Feita toda essa introdução, o que a enésima adaptação da obra de Dumas pai tem a oferecer? Faz alguma atualização à luz de temas contemporâneos? Toma liberdades artísticas ou promete fidelidade extrema? Investe mais nas cenas de ação, no contexto político, nos componentes românticos ou nos elementos cômicos?
Bem, a trama é a mesma no filme roteirizado por Matthieu Delaporte e Alexandre de La Patellière e dirigido por Martin Bourboulon — ou melhor, nos filmes: a segunda parte, Os Três Mosqueteiros: Milady, tem estreia prevista para o final de dezembro. Em 1627, o jovem D'Artagnan, vindo da Gasconha, chega a Paris para tentar se tornar membro da elite da guarda real, os mosqueteiros. Após ser dado como morto no combate a agressores — entre eles, Milady, uma agente do cardeal Richelieu, o vilão da história —, o herói acaba se juntando aos inseparáveis Athos, Porthos e Aramis e se envolvendo em uma aventura para evitar a guerra e salvar a esposa do rei Luís XIII, Ana de Áustria, de um complô. Entre uma coisa e outra, D'Artagnan vai cortejar Constance, moça que presta serviços para a rainha.

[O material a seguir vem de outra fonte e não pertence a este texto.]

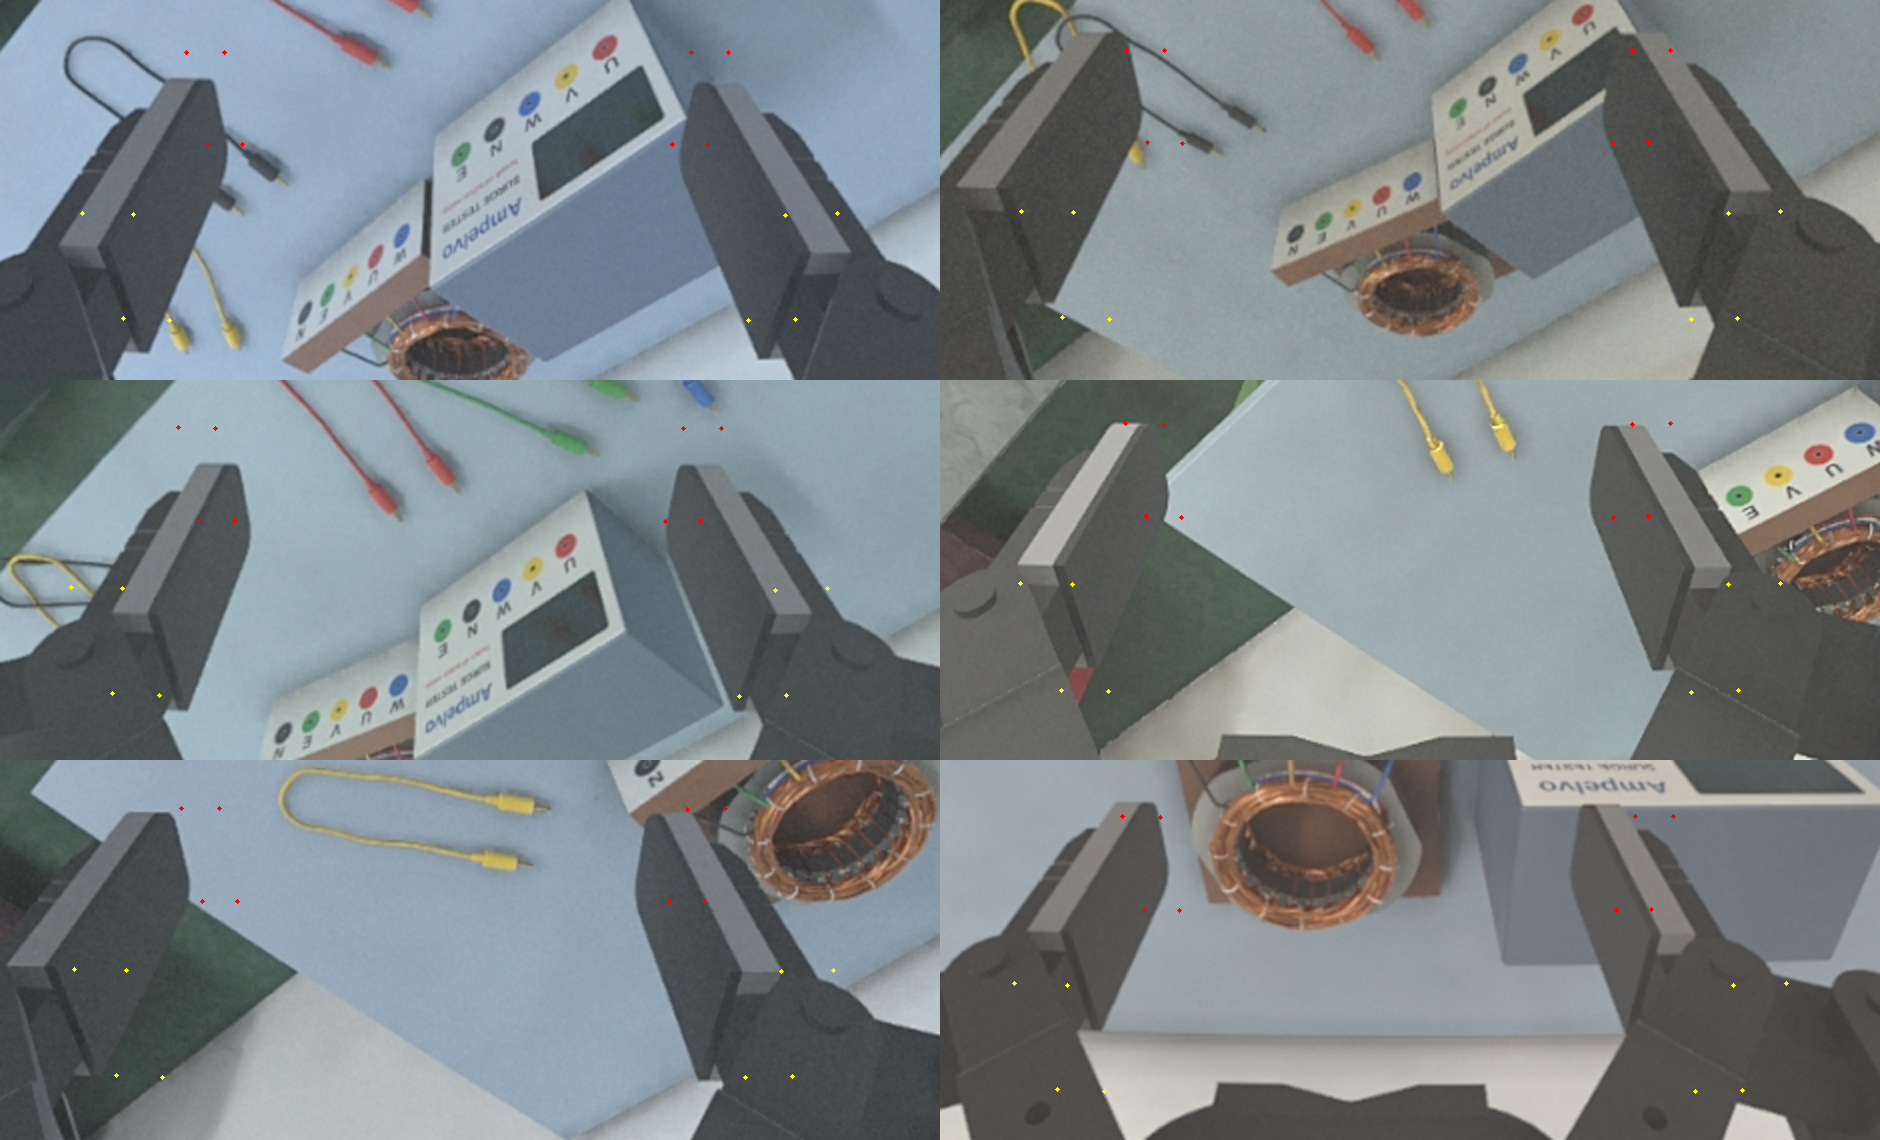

Diretor de Relacionamento à Francesa (2015), Relacionamento à Francesa 2 (2016) e Eiffel (2021), Bourboulon se esforça, desde a primeira cena, em diferenciar a sua versão do clássico. Dispensa o tom solar e as cores que marcaram filmes anteriores, apostando em cenas escuras e sob chuva. O visual traduz a intenção de ressaltar os aspectos históricos de Os Três Mosqueteiros: o conflito entre católicos e protestantes e a rivalidade entre França e Inglaterra. Mas como o objetivo também é o de oferecer ao público uma aventura animada, as intrigas políticas alternam-se com cenas de ação nunca marcantes e quase sempre confusas (a ponto de não sabermos quem é quem) e algumas piadas.
Diante da previsibilidade da trama e da falta de momentos empolgantes, um passatempo para o espectador ao longo das (cansativas) duas horas de duração pode ser admirar a direção de arte. Os Três Mosqueteiros: D'Artagnan foi praticamente todo filmado em locações, com pouco uso de estúdio, e tem figurinos vistosos na realeza e autênticos nos ambientes mais populares.
Mas o grande atrativo do filme é reunir um supertime do cinema francês — aliás, desde 1961 o país não produzia uma adaptação.
Quem interpreta D'Artagnan é François Civil, de Amor à Segunda Vista (2019) e O Próximo Passo (2022). Athos, Porthos e Aramis são vividos respectivamente por Vincent Cassel, Pio Marmaï e Romain Duris. Louis Garrel faz o rei Luís XIII, e Eva Green é Milady. O papel de Richelieu ficou com Eric Ruf, e a argelina Lyna Khoudri encarna Constance. Completam o elenco principal a luxemburguesa Vicky Krieps, como a rainha, e o inglês Jacob Fortune-Lloyd, como o duque de Buckingham. Pena que, por um problema técnico, na sessão de imprensa tivemos de assistir à versão dublada, sendo privados de ouvir os diálogos no charmoso idioma original.
Em resumo: se você nunca viu uma adaptação, vá ao cinema, mas prefira a cópia legendada e esteja ciente de que haverá uma segunda parte (ah, e que, ao estilo do Universo Cinematográfico Marvel, há uma cena pós-créditos). Se você já tem experiência no assunto, talvez valha a pena esperar a estreia no streaming, a não ser que seja tão fã da história, que já tenha adquirido cacife para comparar as semelhanças e as diferenças entre as enésimas versões.